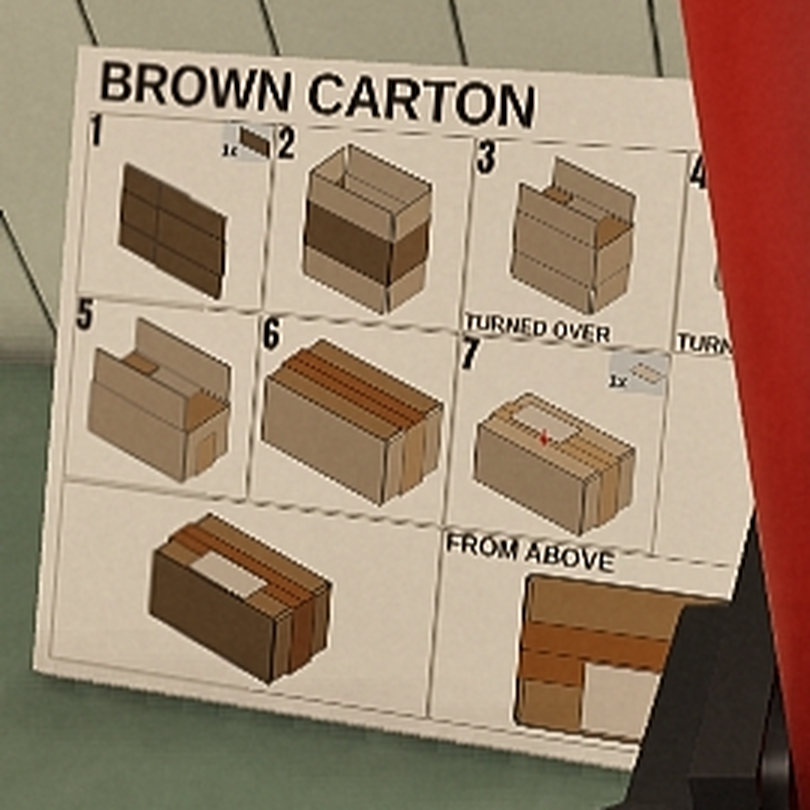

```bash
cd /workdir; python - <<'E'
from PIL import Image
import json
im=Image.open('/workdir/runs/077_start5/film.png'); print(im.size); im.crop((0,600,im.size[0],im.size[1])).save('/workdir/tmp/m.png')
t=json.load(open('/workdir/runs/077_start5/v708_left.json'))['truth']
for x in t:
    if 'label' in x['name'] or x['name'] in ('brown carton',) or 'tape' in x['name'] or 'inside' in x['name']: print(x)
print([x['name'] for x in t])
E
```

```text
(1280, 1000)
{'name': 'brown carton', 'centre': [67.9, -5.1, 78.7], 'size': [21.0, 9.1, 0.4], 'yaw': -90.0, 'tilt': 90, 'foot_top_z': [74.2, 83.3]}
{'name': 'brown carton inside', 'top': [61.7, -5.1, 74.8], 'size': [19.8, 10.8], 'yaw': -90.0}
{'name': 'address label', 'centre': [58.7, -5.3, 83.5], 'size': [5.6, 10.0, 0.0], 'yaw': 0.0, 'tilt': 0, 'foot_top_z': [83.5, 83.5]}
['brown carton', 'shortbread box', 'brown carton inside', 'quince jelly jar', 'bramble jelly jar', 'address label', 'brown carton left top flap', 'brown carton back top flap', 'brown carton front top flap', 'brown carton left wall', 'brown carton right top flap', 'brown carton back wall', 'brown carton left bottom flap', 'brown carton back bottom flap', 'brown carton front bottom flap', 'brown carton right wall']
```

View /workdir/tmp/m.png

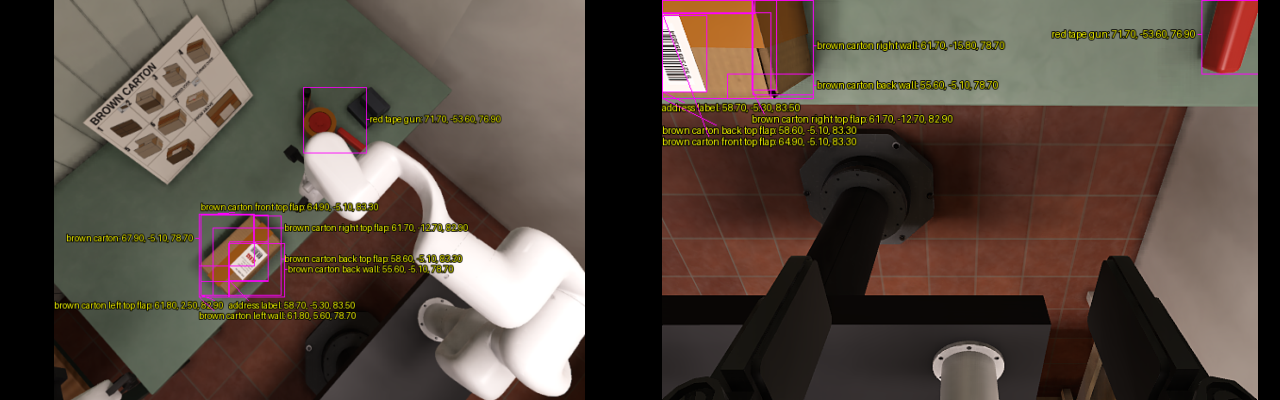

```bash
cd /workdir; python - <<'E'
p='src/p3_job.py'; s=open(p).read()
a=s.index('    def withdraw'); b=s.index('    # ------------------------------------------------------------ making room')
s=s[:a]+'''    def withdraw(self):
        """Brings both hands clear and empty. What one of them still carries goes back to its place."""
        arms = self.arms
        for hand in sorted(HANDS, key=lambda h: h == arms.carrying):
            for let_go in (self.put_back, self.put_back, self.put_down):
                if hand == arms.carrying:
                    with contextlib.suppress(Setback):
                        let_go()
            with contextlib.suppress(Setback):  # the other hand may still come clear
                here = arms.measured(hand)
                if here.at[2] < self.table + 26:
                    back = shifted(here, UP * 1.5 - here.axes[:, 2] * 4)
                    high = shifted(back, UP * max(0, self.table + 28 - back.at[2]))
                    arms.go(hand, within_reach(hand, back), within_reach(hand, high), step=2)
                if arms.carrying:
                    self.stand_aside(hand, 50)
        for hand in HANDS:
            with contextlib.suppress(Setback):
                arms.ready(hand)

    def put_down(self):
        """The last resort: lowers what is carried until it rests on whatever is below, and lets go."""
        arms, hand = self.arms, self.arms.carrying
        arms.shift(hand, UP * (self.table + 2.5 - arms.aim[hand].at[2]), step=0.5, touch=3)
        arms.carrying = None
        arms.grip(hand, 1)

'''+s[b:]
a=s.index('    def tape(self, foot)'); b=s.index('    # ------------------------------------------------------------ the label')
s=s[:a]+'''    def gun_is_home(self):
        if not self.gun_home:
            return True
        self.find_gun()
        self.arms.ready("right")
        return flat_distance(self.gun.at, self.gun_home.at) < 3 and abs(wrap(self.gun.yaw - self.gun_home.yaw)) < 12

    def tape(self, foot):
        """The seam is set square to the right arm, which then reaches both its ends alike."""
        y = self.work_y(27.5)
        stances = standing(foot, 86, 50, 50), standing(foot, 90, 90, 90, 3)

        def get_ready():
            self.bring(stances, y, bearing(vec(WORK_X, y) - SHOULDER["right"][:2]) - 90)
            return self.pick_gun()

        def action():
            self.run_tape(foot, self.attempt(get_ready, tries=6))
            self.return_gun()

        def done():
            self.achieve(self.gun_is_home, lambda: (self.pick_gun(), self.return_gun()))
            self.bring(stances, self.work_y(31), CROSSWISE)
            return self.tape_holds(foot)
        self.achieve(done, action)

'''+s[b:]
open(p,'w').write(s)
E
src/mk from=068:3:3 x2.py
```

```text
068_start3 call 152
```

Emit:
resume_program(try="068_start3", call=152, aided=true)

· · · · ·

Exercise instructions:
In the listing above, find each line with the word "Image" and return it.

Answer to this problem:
from PIL import Image
im=Image.open('/workdir/runs/077_start5/film.png'); print(im.size); im.crop((0,600,im.size[0],im.size[1])).save('/workdir/tmp/m.png')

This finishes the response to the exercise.